Even though the Israelites had misused the word during Jesus’ triumphal entry, not really understanding what sort of deliverance God intended to give, we can find great meaning through this word and apply it to our own lives.
Worship leaders and Christian songwriters intentionally play and sing lyrics using this word because of its meaning.
First, we can learn that deliverance doesn’t always appear how we expect it.
We may want God to remove a thorn out of our side (2 Corinthians 12:7-9). We may want deliverance from a difficult family circumstance, or financial troubles, or any other plentiful items we could add to our list of trials.
But through the word Hosanna, we remind ourselves of the salvation that truly matters: That God chose to die on the cross for our sins so that we may be granted a chance to enter eternity with him.
God may not topple our Rome, but he does defeat our sin, which is a far greater enemy and oppressor.
Second, we can learn that we can praise God in the midst of our needing his help.

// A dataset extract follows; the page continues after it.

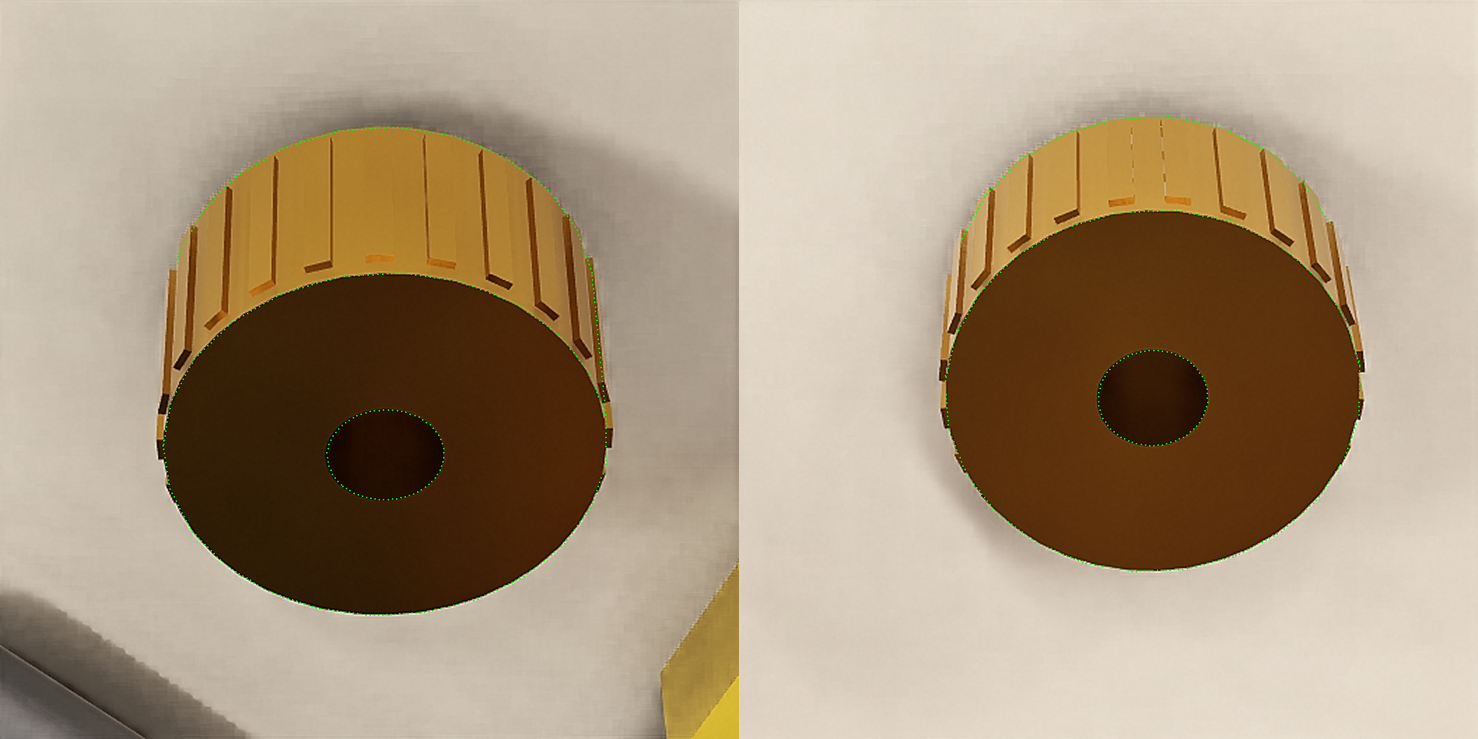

Hosanna is a happy declaration. You may have heard the song “It Is Well with My Soul.” The lyrics encourage us to praise God no matter what circumstances we’ve landed in life.
No matter what season we’ve entered, a time to be born, a time to die, etc. (Ecclesiastes 3) that we know that he has delivered us, and he will ultimately deliver us from the sorrows we experience in this lifetime.
The Israelites didn’t know exactly what they’d proclaimed when Jesus entered Jerusalem. They’d had a history of winding up under oppressive powers and then God sending someone to deliver them. We see this during the time of the Judges and beyond, all the way through the Maccabean revolt.
They went into the holy week with some unholy expectations. With some palm branches, they thought they could appease God to overcome whatever struggles they dictated.
But God sees beyond what they think they need and shows them true deliverance. They cry Hosanna, and God ultimately appeals to that call by dying on a cross for them.
In the same way, we may be calling out Hosanna for littler things that God may not always grant. But he provides us with a far greater deliverance and deliverer than we could have ever imagined.